Integrated enterprises need to optimise the use of AI for better CX
To get the most out of AI and ML to better meet changing customer needs, enterprises need to start integrating their business units, operations and datasets into a more consolidated entity. This is according to Archana Arakkal, Machine Learning Engineer at Synthesis, who was speaking ahead of a webinar on the Customer Service of the Future, to be hosted by Synthesis, AWS and Salesforce next month.

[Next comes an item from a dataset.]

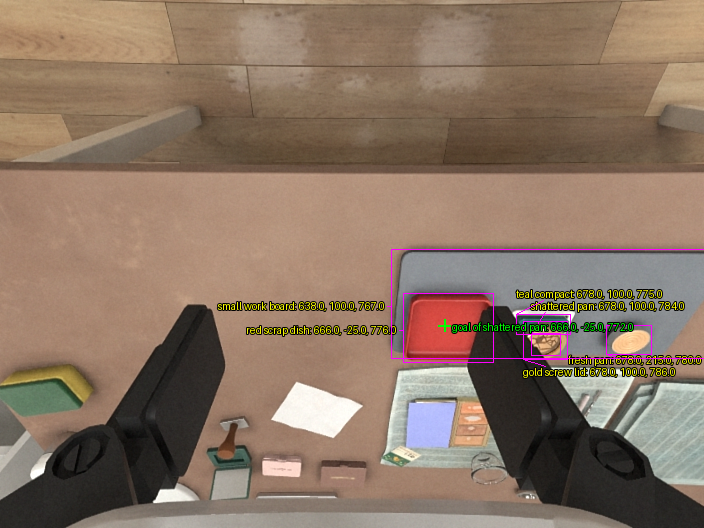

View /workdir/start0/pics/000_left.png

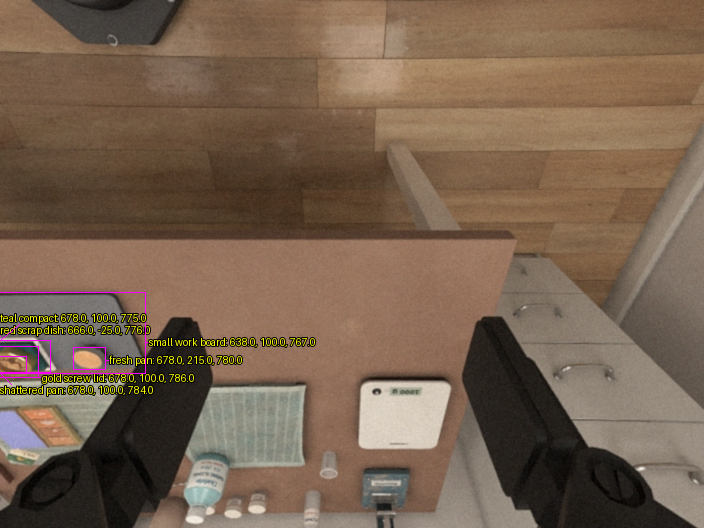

Every engagement between the customer and the brand is part of the overall customer experience, and customers expect a great deal more of this experience than they did 10 years ago, says Arakkal. "For example, traditional marketing and advertising has had to evolve beyond the old'spray and pray' approach, since customers now expect hyper-personalisation," she says. "Marketing is getting smarter about targeting customers based on their personal needs, their digital footprint, what platforms they use at what time of day. Customers aren't blind – they know brands have customer data on what they have bought before, their location and interests, so there is an inherent expectation that when they are targeted with a product, it will be a product that makes sense to them." While marketing and advertising are becoming better at personalising offers, there often remains a gap in their understanding of the customer – in the silos of data within the various brand business units, Arakkal says.